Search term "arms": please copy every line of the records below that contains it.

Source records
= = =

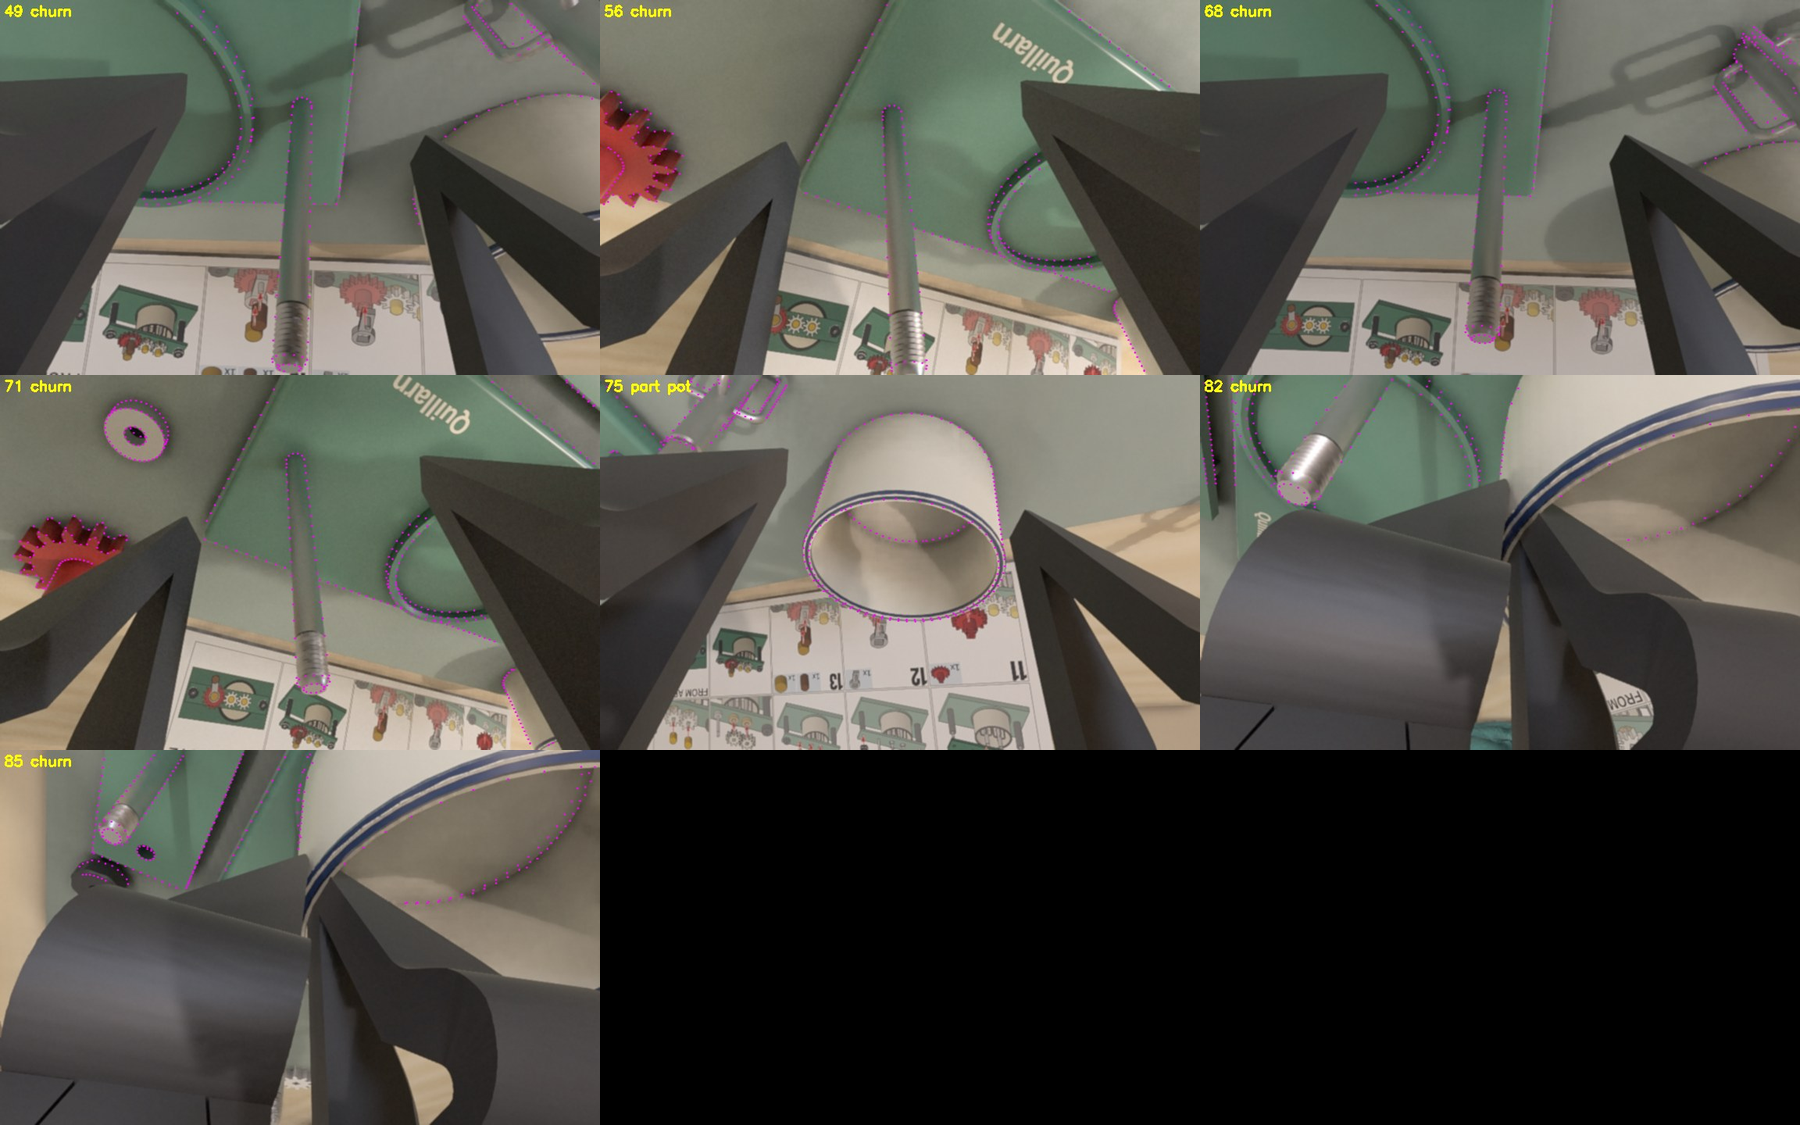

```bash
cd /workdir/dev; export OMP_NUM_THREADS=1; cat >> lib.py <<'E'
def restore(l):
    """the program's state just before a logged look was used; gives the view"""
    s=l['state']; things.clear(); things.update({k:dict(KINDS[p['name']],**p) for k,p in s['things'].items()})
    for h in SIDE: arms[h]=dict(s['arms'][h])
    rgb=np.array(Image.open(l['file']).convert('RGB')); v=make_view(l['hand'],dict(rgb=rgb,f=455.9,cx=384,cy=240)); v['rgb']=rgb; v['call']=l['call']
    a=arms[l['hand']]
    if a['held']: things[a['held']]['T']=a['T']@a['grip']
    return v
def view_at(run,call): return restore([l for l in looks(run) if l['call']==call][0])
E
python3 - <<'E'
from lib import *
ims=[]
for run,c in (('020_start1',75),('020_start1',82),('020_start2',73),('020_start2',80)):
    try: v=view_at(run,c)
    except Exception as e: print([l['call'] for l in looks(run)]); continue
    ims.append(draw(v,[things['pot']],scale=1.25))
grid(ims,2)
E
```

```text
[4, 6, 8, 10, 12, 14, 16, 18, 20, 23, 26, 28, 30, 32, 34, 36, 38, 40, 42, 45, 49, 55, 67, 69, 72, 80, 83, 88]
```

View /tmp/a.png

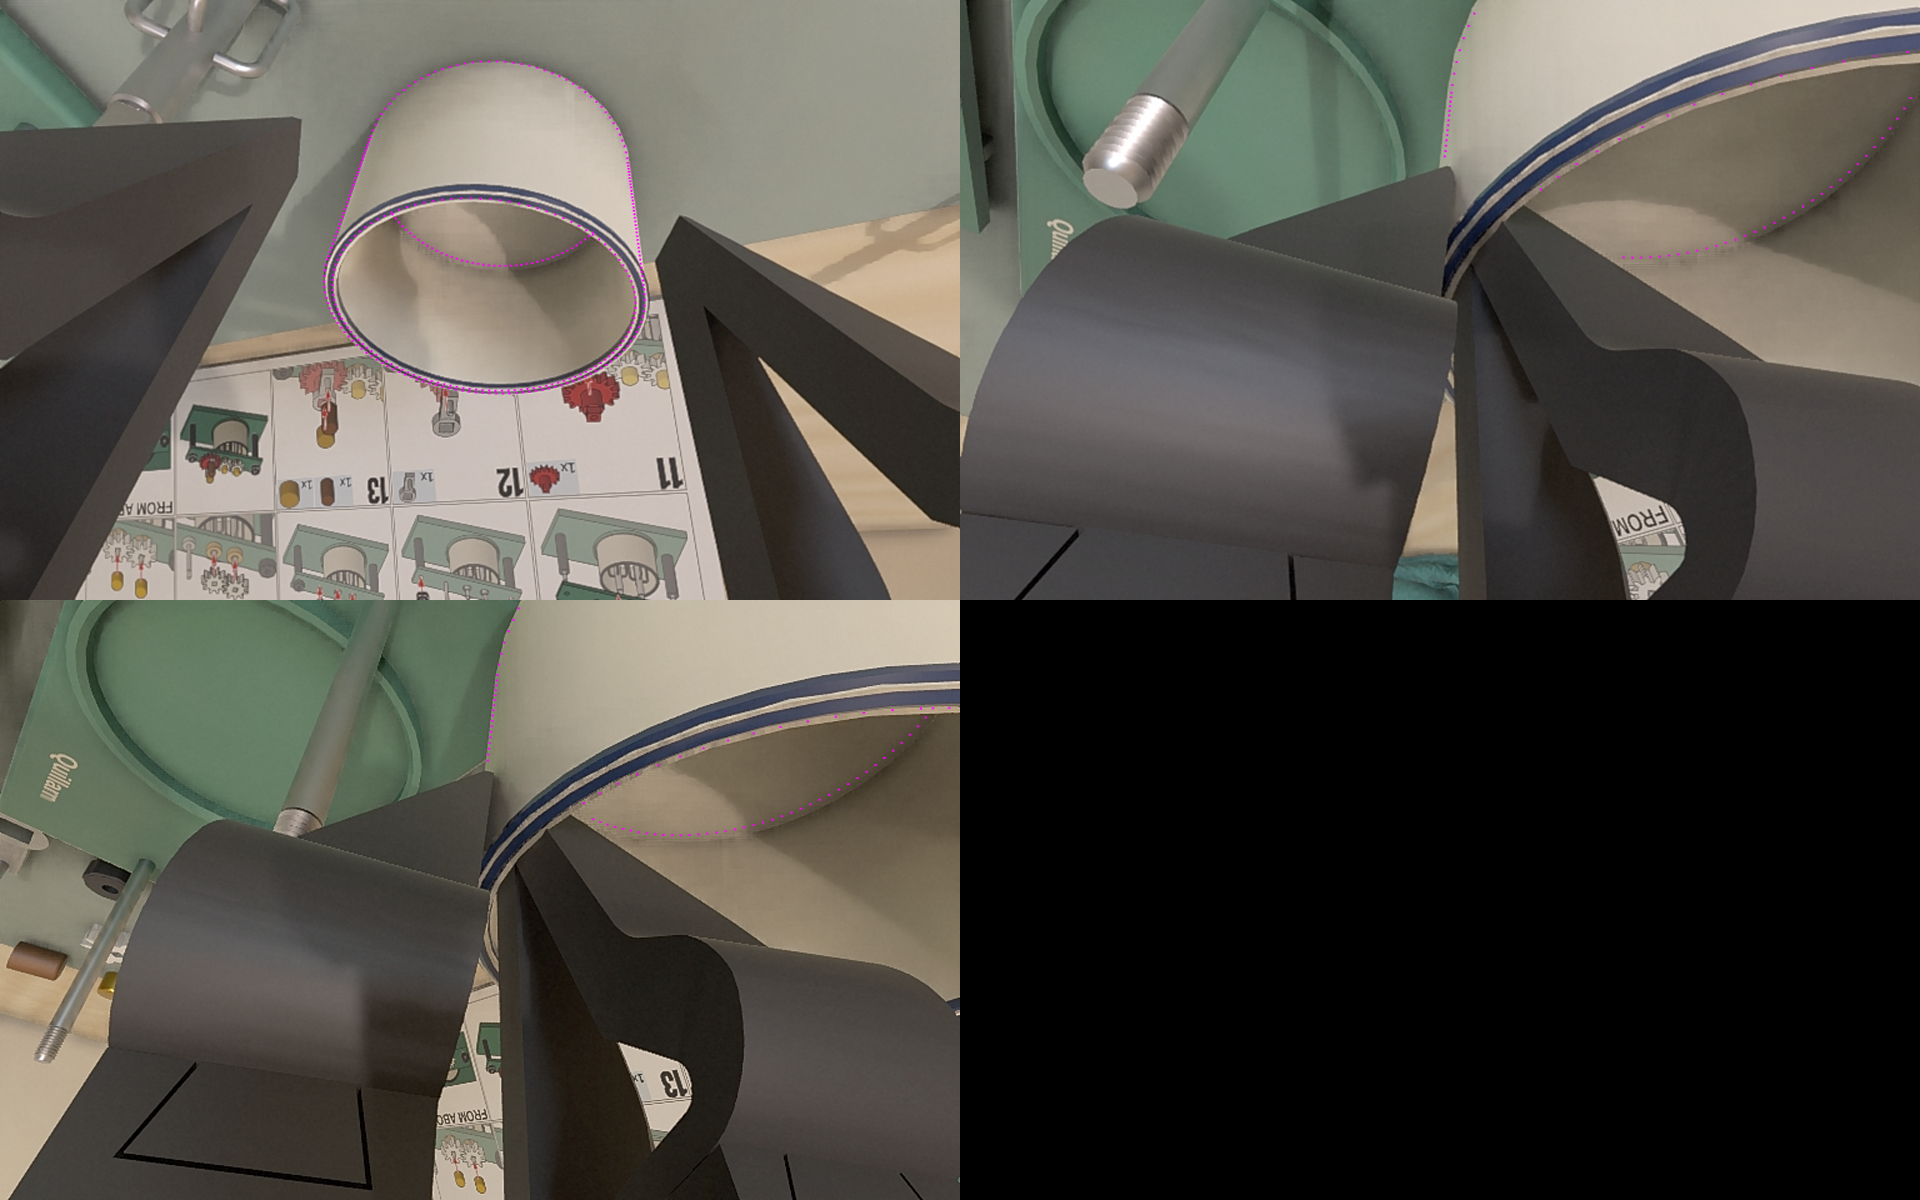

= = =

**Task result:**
    for h in SIDE: arms[h]=dict(s['arms'][h])
    a=arms[l['hand']]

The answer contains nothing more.